Google Keep, Google Reader and Trusting the Cloud

 

Today Google released a new note-taking and to-do application called Keep.  New Google tools are always interesting, but this one should particularly interest me as I’ve used OneNote, and to a lesser extent Evernote, for years now.  I’ve got a huge amount of notes and diagrams stashed away, and having it all in one place in a single app that lets me organise and search it is genuinely useful.

So why has Keep left me in two minds?  On the face of it Keep looks like a great little app, the video above shows roughly what it looks like and does – nice eh?  I use Google Apps for my mail and other stuff so it should be perfect…

And yet Google’s recent retirement of it’s Reader application has left me with questions.  Every year Google has a spring clean, announcing the closure of a few tools or apps with a few months notice.  The first big one was Google Wave, and last week they announced Reader was on its way out, but they are just two of many.  Each will have had enthusiastic users left out in the cold, Reader more than most I imagine.

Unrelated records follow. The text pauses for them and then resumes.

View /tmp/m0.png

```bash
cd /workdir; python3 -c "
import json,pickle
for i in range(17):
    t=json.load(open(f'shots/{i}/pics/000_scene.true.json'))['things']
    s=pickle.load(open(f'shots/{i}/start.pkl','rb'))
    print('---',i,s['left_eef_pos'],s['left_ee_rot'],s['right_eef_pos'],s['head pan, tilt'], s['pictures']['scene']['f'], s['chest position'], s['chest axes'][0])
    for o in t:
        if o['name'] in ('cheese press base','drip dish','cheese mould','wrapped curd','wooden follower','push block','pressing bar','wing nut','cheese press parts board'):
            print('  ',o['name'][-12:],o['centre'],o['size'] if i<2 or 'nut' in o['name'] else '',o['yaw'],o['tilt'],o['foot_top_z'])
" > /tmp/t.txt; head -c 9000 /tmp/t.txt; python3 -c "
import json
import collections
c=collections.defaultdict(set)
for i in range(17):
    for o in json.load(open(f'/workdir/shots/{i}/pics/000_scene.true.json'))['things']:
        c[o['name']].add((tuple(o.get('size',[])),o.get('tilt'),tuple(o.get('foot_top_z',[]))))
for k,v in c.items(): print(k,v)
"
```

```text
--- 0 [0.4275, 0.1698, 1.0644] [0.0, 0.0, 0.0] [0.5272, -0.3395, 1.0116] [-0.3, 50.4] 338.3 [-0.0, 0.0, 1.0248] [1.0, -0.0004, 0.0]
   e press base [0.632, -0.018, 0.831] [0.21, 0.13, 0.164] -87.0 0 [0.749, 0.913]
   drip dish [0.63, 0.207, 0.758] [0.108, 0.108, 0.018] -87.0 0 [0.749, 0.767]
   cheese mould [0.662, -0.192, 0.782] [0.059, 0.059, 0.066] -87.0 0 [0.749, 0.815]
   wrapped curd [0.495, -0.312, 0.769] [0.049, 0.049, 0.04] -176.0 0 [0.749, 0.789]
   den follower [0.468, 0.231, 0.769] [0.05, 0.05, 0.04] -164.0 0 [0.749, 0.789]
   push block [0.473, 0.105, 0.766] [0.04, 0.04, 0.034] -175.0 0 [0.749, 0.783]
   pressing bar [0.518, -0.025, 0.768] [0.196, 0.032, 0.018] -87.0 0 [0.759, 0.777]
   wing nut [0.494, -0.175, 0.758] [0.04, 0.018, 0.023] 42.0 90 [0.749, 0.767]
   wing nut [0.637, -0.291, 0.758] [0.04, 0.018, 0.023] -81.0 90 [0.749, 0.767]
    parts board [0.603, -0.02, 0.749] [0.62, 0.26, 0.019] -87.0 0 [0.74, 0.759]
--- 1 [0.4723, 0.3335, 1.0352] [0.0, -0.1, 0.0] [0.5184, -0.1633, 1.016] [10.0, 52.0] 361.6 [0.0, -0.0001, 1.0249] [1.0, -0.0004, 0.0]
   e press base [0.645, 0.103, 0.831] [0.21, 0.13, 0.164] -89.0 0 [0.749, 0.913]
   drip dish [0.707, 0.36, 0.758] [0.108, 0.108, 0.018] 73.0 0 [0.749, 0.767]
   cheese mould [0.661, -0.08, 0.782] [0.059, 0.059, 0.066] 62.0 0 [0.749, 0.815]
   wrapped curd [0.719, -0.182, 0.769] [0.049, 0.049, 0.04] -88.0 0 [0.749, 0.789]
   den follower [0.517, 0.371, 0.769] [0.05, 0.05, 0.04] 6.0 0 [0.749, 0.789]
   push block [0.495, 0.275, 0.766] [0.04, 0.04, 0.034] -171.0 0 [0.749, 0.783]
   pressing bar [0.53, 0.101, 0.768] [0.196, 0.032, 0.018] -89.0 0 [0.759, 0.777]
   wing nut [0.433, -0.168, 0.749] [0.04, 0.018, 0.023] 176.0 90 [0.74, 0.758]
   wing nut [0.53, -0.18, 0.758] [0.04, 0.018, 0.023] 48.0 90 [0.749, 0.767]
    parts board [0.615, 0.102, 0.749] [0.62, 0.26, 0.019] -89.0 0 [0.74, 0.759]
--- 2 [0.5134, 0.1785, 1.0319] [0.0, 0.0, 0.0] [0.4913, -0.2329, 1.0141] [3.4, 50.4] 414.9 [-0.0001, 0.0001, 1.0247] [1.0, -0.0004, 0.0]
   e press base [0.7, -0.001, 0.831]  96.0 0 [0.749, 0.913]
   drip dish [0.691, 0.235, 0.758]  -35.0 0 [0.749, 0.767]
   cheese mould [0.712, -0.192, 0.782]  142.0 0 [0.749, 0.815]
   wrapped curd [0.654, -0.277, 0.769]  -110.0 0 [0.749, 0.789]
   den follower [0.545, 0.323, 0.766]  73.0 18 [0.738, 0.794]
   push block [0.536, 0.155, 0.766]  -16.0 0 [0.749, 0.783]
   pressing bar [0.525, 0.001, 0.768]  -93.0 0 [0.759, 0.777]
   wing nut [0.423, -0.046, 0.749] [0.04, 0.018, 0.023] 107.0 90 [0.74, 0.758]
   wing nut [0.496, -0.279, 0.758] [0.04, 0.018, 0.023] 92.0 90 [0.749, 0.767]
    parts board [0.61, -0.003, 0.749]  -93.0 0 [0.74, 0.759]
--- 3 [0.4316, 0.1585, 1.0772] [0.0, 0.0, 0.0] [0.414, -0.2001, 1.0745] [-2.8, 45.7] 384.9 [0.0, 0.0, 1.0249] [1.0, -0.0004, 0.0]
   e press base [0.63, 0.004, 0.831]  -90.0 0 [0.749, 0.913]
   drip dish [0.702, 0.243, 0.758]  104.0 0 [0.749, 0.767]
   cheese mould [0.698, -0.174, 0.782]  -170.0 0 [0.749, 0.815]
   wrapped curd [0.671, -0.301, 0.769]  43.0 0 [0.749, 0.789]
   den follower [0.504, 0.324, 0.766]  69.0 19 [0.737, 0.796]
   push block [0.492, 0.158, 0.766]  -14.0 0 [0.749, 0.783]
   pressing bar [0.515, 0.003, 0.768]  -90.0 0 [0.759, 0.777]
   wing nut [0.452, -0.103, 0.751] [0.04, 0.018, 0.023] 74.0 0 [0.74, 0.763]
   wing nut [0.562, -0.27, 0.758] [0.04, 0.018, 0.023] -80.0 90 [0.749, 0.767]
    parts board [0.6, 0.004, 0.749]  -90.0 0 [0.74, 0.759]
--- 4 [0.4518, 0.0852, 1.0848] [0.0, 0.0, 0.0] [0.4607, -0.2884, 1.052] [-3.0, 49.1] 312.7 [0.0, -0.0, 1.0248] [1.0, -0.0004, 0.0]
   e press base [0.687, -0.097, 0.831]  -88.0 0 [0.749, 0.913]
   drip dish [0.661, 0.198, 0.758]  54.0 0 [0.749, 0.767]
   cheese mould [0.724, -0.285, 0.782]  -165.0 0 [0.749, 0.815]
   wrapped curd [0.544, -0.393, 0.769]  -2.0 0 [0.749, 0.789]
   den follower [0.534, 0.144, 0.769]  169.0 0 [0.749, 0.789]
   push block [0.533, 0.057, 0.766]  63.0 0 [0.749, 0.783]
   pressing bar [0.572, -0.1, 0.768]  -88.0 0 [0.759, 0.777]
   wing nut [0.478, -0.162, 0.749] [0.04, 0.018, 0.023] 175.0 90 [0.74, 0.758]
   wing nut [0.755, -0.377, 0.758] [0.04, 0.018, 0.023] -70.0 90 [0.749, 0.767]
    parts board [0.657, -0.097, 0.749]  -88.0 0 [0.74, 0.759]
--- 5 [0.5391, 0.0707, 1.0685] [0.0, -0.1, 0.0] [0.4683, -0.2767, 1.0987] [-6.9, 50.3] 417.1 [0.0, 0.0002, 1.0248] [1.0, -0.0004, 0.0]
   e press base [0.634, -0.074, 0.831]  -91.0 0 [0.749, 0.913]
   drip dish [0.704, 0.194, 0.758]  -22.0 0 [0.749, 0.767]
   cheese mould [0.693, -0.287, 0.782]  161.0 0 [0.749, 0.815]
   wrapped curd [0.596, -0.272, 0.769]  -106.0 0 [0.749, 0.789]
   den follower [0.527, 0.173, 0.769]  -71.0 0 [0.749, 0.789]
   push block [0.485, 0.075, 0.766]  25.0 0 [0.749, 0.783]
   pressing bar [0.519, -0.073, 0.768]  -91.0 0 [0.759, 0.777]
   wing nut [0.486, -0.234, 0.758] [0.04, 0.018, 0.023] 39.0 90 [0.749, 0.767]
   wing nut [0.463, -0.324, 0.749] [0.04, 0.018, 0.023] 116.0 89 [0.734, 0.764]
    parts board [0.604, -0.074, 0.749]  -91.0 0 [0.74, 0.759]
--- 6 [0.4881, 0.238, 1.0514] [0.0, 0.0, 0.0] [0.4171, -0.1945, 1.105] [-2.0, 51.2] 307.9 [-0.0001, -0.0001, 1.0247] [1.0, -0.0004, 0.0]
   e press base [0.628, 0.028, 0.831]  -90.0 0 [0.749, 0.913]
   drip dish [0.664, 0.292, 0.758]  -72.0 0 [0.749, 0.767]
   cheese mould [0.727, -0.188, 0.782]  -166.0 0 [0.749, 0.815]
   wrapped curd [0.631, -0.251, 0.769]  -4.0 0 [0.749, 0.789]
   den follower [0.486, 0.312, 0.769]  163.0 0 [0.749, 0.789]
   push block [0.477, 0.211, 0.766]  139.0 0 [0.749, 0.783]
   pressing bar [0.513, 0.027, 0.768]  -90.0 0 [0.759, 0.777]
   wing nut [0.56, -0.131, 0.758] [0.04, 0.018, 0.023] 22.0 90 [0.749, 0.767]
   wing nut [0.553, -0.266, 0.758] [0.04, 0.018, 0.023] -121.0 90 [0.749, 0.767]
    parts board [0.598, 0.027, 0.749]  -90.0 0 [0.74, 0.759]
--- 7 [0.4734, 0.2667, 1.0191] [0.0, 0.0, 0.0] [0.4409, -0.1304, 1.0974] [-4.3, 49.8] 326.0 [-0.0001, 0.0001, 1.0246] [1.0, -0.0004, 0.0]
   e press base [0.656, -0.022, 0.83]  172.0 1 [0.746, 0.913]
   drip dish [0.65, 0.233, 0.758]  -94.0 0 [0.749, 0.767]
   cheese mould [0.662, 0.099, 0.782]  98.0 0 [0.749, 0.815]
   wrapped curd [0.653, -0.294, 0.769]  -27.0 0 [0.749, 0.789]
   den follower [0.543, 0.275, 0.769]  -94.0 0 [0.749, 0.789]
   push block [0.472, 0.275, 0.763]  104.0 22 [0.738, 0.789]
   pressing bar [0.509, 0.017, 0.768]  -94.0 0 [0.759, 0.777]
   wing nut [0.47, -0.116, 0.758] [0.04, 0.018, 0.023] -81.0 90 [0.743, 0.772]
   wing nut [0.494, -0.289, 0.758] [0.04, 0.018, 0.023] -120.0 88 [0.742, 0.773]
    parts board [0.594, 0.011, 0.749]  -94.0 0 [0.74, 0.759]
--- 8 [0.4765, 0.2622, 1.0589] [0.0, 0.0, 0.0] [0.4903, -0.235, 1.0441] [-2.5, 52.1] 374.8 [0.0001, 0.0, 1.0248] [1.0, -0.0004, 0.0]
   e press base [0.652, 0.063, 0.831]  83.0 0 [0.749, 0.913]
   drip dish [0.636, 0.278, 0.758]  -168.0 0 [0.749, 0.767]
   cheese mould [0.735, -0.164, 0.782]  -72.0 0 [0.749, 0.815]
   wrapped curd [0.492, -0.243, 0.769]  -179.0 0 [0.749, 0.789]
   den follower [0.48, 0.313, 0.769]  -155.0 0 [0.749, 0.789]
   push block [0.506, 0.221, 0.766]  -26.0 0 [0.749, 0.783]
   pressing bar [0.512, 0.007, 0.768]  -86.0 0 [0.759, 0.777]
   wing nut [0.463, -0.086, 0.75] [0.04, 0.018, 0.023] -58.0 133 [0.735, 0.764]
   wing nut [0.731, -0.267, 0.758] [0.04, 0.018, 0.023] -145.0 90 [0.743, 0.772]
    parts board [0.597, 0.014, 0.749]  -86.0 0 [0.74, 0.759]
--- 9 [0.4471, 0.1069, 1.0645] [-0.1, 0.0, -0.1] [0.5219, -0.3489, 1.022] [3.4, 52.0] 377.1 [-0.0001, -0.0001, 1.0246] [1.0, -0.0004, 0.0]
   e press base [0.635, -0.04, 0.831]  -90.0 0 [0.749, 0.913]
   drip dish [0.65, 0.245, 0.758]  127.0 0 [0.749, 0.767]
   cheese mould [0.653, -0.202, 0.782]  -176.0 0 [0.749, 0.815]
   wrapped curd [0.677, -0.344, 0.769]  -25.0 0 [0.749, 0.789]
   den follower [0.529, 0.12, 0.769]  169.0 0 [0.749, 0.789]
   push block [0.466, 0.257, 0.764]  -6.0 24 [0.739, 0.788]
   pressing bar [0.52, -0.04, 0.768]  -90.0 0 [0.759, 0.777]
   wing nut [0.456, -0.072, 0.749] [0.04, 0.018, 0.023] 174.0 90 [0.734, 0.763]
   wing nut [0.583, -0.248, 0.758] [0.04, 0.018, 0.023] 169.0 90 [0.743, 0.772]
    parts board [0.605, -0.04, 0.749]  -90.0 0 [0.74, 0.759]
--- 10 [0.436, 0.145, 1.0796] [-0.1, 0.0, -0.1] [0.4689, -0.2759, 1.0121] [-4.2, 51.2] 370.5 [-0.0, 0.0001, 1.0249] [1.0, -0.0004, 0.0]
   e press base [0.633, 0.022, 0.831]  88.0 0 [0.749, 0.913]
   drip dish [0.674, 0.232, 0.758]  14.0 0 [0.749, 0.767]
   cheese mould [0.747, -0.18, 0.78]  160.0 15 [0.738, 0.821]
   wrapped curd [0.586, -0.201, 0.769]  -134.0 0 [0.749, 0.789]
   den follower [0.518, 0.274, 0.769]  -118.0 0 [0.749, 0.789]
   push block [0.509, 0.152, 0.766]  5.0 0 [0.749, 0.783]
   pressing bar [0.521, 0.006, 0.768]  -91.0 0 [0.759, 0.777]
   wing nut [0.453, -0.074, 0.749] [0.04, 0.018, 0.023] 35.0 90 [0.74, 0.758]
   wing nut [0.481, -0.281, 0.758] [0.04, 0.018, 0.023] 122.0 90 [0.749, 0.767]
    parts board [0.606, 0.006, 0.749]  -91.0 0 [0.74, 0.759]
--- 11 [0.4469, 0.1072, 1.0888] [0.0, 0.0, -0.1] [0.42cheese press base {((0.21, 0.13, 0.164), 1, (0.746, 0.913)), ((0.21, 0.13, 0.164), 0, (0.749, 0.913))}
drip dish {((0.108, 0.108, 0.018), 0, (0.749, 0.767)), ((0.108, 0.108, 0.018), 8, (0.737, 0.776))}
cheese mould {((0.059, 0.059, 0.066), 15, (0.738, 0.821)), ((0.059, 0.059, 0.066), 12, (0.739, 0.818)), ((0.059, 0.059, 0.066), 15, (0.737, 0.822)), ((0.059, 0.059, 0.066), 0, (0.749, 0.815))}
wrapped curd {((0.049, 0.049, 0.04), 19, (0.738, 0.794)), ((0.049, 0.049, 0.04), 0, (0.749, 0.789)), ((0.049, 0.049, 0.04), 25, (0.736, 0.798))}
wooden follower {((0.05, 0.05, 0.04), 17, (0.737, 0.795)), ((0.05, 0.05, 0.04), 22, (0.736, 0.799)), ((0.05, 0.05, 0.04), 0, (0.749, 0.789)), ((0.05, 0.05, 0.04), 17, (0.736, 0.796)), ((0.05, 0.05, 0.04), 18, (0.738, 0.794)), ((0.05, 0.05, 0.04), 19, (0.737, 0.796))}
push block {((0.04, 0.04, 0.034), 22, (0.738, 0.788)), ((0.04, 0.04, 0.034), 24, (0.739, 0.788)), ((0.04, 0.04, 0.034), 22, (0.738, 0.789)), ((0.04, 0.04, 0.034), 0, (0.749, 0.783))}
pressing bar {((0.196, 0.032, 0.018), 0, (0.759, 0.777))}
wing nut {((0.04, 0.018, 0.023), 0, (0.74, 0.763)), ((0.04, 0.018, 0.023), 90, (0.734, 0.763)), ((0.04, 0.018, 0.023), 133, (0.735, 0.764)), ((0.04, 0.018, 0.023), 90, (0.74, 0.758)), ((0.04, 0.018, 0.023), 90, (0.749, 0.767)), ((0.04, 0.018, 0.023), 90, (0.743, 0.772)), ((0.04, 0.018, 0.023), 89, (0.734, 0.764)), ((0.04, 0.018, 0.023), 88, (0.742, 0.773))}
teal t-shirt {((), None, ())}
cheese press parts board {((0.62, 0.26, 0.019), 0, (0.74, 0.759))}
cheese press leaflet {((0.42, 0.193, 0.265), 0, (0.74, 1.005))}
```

The ease with which Google has turned off Reader does beg the question of whether investing time and information into Keep is going to be worth it.  Sure its free, but there are other free note-taking apps out there.  Evernote is the obvious one, they’re successful enough to rely on and its their core business – they’re probably not going to turn it off.

Maybe I’m stuck in the past, thinking back to the days when you had applications on dvd’s that will always work… but I also see the huge value of the dynamic development the cloud apps bring.  IMHO if the likes of Google are going to keep the trust they’ve earned from their customers they’ll need to start being more open about product lifecycles and support policies.